Hugh Handeyside, advogado sênior da equipe do Projeto de Segurança Nacional da American Civil Liberties Union, pediu à TSA que forneça mais informações sobre o programa aos passageiros.

“Tal vigilância não só não faz sentido, é um grande desperdício de dinheiro do contribuinte e levanta várias questões constitucionais”, disse ele. “Essas preocupações e a necessidade de transparência são ainda mais agudas por causa do histórico da TSA de usar técnicas não confiáveis e não científicas para rastrear e monitorar viajantes que não fizeram nada de errado.”

A TSA, que foi criada logo após os ataques terroristas de 11 de setembro de 2001, avalia em média mais de 2 milhões de passageiros por dia.

Enquanto a agência é encarregada de uma pesada missão de segurança pública, por vezes tem sido repreendida publicamente por ser intrusiva e abusiva nos postos de controle dos aeroportos. Foi acusada de pouco fazer para aumentar a segurança enquanto submetia os passageiros a buscas ou questionamentos.
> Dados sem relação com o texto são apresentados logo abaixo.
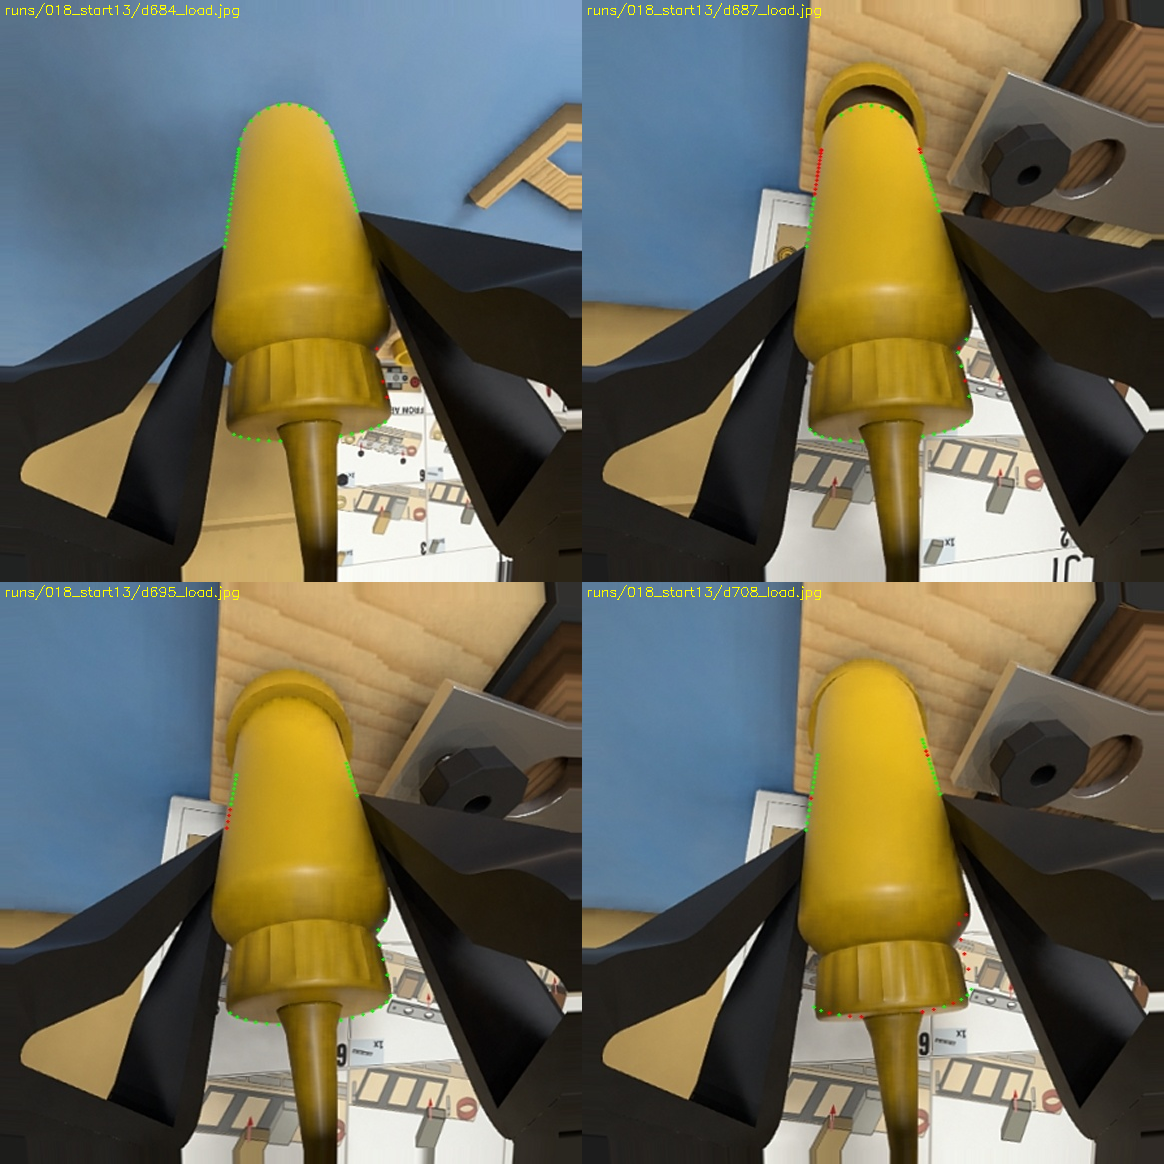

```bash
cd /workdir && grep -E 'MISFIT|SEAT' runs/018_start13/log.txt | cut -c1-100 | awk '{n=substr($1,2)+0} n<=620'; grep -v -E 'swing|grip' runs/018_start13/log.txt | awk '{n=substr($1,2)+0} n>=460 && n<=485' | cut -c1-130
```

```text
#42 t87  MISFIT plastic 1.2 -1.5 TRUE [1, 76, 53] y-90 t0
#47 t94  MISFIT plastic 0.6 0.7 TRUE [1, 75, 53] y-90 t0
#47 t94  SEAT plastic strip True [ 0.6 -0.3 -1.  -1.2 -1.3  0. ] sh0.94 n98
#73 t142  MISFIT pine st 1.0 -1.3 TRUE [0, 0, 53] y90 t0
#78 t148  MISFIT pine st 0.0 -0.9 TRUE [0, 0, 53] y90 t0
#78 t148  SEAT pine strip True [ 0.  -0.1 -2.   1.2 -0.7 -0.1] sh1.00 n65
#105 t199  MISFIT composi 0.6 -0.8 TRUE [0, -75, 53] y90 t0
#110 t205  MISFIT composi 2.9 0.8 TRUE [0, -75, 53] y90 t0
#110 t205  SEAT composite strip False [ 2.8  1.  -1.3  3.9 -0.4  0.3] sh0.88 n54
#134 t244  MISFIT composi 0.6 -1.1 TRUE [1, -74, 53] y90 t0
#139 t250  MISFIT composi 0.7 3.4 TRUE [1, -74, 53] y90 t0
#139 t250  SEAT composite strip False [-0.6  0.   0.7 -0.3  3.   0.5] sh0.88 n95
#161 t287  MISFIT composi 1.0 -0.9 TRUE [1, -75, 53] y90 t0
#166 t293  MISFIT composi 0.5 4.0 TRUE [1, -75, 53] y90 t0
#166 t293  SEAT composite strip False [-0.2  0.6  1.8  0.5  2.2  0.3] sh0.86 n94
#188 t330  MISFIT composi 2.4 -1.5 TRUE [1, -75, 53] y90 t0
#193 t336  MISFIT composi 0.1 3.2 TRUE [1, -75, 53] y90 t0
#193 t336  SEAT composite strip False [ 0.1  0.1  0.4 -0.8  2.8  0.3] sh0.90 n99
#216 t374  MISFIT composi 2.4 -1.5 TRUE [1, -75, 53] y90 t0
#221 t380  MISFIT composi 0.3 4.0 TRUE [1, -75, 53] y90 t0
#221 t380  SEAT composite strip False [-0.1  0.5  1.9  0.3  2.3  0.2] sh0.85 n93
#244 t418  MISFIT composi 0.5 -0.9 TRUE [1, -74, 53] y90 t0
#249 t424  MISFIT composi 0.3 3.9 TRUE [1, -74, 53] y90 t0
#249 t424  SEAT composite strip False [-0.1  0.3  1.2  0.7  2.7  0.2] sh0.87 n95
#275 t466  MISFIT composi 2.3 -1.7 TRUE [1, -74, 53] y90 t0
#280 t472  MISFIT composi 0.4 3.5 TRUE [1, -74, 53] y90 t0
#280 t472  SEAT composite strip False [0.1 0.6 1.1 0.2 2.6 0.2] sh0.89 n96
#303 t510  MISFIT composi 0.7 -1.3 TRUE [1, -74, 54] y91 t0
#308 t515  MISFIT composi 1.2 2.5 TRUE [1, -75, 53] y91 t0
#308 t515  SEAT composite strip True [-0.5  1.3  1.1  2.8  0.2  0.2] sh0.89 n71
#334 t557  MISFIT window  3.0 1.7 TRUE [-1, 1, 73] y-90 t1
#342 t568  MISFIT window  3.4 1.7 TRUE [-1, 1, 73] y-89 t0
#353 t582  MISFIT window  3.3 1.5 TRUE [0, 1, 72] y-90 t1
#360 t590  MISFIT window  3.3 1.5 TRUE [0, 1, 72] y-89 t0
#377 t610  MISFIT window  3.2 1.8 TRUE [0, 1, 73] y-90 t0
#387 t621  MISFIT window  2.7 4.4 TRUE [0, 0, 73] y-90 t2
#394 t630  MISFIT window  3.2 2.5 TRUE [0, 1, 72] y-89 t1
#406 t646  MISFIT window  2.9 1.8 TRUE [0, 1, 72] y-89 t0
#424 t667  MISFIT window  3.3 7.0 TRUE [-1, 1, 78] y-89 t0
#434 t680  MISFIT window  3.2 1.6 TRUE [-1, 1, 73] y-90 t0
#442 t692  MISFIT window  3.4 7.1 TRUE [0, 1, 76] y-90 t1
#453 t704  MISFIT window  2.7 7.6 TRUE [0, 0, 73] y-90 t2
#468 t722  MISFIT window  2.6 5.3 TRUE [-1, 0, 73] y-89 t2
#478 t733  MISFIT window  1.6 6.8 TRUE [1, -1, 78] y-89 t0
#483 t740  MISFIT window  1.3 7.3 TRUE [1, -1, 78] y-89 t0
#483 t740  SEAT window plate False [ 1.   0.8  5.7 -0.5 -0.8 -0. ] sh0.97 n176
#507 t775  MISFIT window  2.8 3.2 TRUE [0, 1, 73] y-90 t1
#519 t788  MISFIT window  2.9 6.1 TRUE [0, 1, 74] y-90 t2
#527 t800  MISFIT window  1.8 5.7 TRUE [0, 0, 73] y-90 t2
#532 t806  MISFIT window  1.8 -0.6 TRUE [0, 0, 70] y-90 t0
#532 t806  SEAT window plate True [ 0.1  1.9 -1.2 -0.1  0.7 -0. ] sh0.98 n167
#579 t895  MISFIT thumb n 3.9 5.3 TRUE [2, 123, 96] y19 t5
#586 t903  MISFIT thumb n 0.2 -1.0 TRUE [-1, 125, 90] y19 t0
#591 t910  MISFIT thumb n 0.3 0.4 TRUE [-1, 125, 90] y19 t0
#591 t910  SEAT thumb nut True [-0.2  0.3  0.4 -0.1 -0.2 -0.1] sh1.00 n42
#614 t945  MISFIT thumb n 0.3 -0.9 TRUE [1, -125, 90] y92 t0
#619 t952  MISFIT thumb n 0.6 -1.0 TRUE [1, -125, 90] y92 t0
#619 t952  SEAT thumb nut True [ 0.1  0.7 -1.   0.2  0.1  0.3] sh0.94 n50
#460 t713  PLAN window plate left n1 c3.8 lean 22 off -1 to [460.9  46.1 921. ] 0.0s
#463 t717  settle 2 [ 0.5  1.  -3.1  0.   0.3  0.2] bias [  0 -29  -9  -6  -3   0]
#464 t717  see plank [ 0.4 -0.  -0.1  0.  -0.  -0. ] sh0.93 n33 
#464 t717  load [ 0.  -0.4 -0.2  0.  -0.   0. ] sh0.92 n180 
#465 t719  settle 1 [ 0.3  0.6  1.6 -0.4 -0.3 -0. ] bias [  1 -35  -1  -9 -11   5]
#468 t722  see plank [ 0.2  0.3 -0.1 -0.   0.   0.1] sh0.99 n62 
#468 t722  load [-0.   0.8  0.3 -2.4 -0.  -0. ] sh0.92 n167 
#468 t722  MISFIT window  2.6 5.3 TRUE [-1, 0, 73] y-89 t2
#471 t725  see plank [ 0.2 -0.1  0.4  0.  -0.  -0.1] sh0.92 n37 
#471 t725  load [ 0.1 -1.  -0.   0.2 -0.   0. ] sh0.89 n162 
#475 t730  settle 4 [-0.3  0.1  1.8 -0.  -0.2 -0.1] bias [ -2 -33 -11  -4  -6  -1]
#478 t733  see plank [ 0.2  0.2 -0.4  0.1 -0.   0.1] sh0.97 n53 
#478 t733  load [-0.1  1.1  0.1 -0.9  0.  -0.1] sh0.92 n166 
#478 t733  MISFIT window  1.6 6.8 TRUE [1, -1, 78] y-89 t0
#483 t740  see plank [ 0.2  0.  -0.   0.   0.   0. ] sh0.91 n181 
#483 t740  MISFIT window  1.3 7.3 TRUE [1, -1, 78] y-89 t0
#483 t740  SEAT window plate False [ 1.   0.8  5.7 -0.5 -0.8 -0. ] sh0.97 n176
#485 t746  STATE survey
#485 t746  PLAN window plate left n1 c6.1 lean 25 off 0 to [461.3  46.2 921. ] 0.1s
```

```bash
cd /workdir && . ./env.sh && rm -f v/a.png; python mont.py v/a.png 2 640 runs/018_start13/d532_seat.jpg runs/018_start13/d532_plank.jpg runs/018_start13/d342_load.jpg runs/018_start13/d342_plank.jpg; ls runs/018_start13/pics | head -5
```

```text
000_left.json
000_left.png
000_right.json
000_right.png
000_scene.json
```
Em 2015, o inspetor-geral do Departamento de Segurança Interna descobriu que agentes secretos conseguiram passar bombas falsas pelos examinadores da TSA cerca de 95% do tempo. Um ano depois, o público estava em alvoroço por causa longas filas para passar pela inspeção de segurança.

Mas as autoridades da TSA disseram que garantir a segurança pública e manter os passageiros em movimento dificultou seu trabalho.

“Temos uma missão sem falhas”, disse o ex-administrador da TSA Peter Neffinger ao Congresso em 2015.

A agência também tem sido criticada por seu tratamento a muçulmanos e outras minorias que se queixam de estar sendo perfilados enquanto viajam.

No início deste ano, a mídia revelou que a agência havia compilado uma lista secreta de passageiros indisciplinados. 

Os passageiros podem ser selecionados para a triagem Quiet Skies por causa de sua afiliação com alguém na lista de exclusão aérea do governo ou em outros bancos de dados destinados a prevenir ataques terroristas.

“Este programa levanta toda uma série de liberdades civis e preocupações de perfil”, disse Faiza Patel, codiretora do Brennan Center for Justice da Escola de Direito da Universidade de Nova York.

Os críticos dizem que os bancos de dados da TSA são excessivamente amplos e incluem informações incorretas. A lista de exclusão aérea, por exemplo, cresceu de cerca de 16 pessoas em setembro de 2001 para 64.000 pessoas em 2014.